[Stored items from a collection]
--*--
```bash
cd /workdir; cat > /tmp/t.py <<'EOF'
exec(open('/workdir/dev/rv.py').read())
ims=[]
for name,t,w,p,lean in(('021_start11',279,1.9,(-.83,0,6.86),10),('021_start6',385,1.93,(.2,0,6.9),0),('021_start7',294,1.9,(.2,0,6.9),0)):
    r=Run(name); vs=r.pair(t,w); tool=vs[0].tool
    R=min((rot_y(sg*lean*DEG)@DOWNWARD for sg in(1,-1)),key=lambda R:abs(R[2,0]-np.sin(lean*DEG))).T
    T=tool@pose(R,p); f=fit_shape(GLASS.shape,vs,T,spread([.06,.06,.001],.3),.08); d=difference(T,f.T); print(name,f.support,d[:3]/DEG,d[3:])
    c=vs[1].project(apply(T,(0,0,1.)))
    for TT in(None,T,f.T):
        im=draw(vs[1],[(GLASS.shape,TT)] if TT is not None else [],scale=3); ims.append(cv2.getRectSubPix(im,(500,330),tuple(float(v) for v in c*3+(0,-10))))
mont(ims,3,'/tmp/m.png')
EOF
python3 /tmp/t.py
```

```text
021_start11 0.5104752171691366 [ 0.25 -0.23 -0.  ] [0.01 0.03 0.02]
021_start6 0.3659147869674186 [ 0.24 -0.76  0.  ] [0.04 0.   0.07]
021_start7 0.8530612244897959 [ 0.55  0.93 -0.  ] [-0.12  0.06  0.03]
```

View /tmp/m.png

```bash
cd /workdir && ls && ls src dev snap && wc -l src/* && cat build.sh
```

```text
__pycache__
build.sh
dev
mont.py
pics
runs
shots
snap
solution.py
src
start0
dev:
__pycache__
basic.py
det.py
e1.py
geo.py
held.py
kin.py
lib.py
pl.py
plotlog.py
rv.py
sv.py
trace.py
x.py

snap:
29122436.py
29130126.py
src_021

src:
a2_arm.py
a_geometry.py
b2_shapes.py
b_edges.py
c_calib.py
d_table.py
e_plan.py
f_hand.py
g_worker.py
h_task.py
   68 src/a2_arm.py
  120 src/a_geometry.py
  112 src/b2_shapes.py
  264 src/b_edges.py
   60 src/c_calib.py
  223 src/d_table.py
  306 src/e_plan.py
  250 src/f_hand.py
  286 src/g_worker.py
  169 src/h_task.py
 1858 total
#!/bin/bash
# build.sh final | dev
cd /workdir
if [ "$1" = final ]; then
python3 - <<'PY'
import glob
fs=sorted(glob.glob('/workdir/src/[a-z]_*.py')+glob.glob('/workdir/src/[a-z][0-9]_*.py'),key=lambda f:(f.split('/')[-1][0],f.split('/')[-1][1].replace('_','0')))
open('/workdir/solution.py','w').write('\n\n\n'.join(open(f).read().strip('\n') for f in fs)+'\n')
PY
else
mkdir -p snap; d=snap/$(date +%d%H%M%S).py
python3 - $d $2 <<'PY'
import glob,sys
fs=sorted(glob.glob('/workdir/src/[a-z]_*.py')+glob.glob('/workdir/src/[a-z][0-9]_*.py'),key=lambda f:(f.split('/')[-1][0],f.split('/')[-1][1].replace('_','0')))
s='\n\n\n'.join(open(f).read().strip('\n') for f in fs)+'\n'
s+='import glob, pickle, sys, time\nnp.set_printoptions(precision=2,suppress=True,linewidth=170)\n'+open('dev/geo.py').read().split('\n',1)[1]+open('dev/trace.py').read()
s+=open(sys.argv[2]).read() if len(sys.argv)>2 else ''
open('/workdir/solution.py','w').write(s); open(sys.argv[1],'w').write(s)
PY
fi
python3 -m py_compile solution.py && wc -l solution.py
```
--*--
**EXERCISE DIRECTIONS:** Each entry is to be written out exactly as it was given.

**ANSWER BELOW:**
```bash
cd /workdir; cat > /tmp/t.py <<'EOF'
exec(open('/workdir/dev/rv.py').read())
ims=[]
for name,t,w,p,lean in(('021_start11',279,1.9,(-.83,0,6.86),10),('021_start6',385,1.93,(.2,0,6.9),0),('021_start7',294,1.9,(.2,0,6.9),0)):
    r=Run(name); vs=r.pair(t,w); tool=vs[0].tool
    R=min((rot_y(sg*lean*DEG)@DOWNWARD for sg in(1,-1)),key=lambda R:abs(R[2,0]-np.sin(lean*DEG))).T
    T=tool@pose(R,p); f=fit_shape(GLASS.shape,vs,T,spread([.06,.06,.001],.3),.08); d=difference(T,f.T); print(name,f.support,d[:3]/DEG,d[3:])
    c=vs[1].project(apply(T,(0,0,1.)))
    for TT in(None,T,f.T):
        im=draw(vs[1],[(GLASS.shape,TT)] if TT is not None else [],scale=3); ims.append(cv2.getRectSubPix(im,(500,330),tuple(float(v) for v in c*3+(0,-10))))
mont(ims,3,'/tmp/m.png')
EOF
python3 /tmp/t.py
```

```text
021_start11 0.5104752171691366 [ 0.25 -0.23 -0.  ] [0.01 0.03 0.02]
021_start6 0.3659147869674186 [ 0.24 -0.76  0.  ] [0.04 0.   0.07]
021_start7 0.8530612244897959 [ 0.55  0.93 -0.  ] [-0.12  0.06  0.03]
```

View /tmp/m.png

```bash
cd /workdir && ls && ls src dev snap && wc -l src/* && cat build.sh
```

```text
__pycache__
build.sh
dev
mont.py
pics
runs
shots
snap
solution.py
src
start0
dev:
__pycache__
basic.py
det.py
e1.py
geo.py
held.py
kin.py
lib.py
pl.py
plotlog.py
rv.py
sv.py
trace.py
x.py

snap:
29122436.py
29130126.py
src_021

src:
a2_arm.py
a_geometry.py
b2_shapes.py
b_edges.py
c_calib.py
d_table.py
e_plan.py
f_hand.py
g_worker.py
h_task.py
   68 src/a2_arm.py
  120 src/a_geometry.py
  112 src/b2_shapes.py
  264 src/b_edges.py
   60 src/c_calib.py
  223 src/d_table.py
  306 src/e_plan.py
  250 src/f_hand.py
  286 src/g_worker.py
  169 src/h_task.py
 1858 total
#!/bin/bash
# build.sh final | dev
cd /workdir
if [ "$1" = final ]; then
python3 - <<'PY'
import glob
fs=sorted(glob.glob('/workdir/src/[a-z]_*.py')+glob.glob('/workdir/src/[a-z][0-9]_*.py'),key=lambda f:(f.split('/')[-1][0],f.split('/')[-1][1].replace('_','0')))
open('/workdir/solution.py','w').write('\n\n\n'.join(open(f).read().strip('\n') for f in fs)+'\n')
PY
else
mkdir -p snap; d=snap/$(date +%d%H%M%S).py
python3 - $d $2 <<'PY'
import glob,sys
fs=sorted(glob.glob('/workdir/src/[a-z]_*.py')+glob.glob('/workdir/src/[a-z][0-9]_*.py'),key=lambda f:(f.split('/')[-1][0],f.split('/')[-1][1].replace('_','0')))
s='\n\n\n'.join(open(f).read().strip('\n') for f in fs)+'\n'
s+='import glob, pickle, sys, time\nnp.set_printoptions(precision=2,suppress=True,linewidth=170)\n'+open('dev/geo.py').read().split('\n',1)[1]+open('dev/trace.py').read()
s+=open(sys.argv[2]).read() if len(sys.argv)>2 else ''
open('/workdir/solution.py','w').write(s); open(sys.argv[1],'w').write(s)
PY
fi
python3 -m py_compile solution.py && wc -l solution.py
```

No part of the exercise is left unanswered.